For children whose LGS stems from tuberous sclerosis complex, medications that target the overactive growth-signaling pathway (the mTOR pathway) can act as disease-modifying therapy rather than just suppressing seizures. The ketogenic diet, a high-fat and very low-carbohydrate eating plan used to control seizures, is considered a precision treatment for children with glucose transporter type 1 deficiency, a metabolic condition that can produce an LGS pattern. In each of these scenarios, identifying the underlying genetic or metabolic cause directly shapes the treatment plan.
The Role of Family History
The 3 to 30 percent range for family history of epilepsy in LGS families is broad, and it reflects how variable this syndrome is. Having a relative with epilepsy does not mean LGS itself runs in the family. It may mean that a general susceptibility to seizures exists in the family’s genetic background, and that susceptibility interacted with other factors (brain injury, infection, a second genetic hit) to produce LGS in one individual.
For parents of a child with LGS who are considering having more children, genetic counseling can help clarify the specific situation.
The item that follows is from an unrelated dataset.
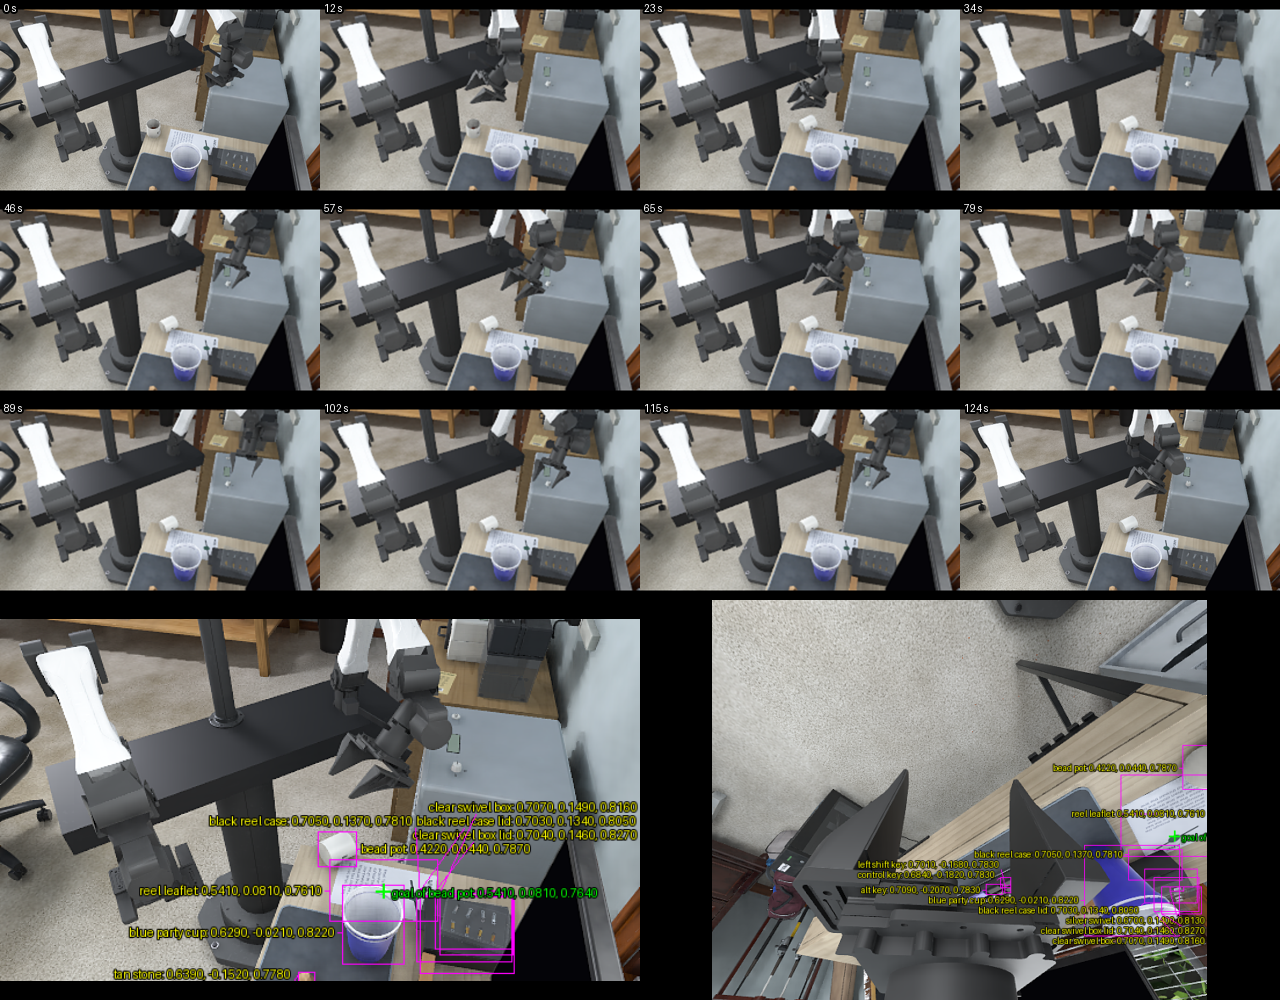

If a de novo mutation has been identified, the recurrence risk is generally very low. If a heritable condition like tuberous sclerosis complex is the cause, the risk depends on whether the parent also carries the TSC gene variant. And in the many cases where no genetic cause is found, counselors can discuss what the available evidence suggests about recurrence based on the family’s overall history.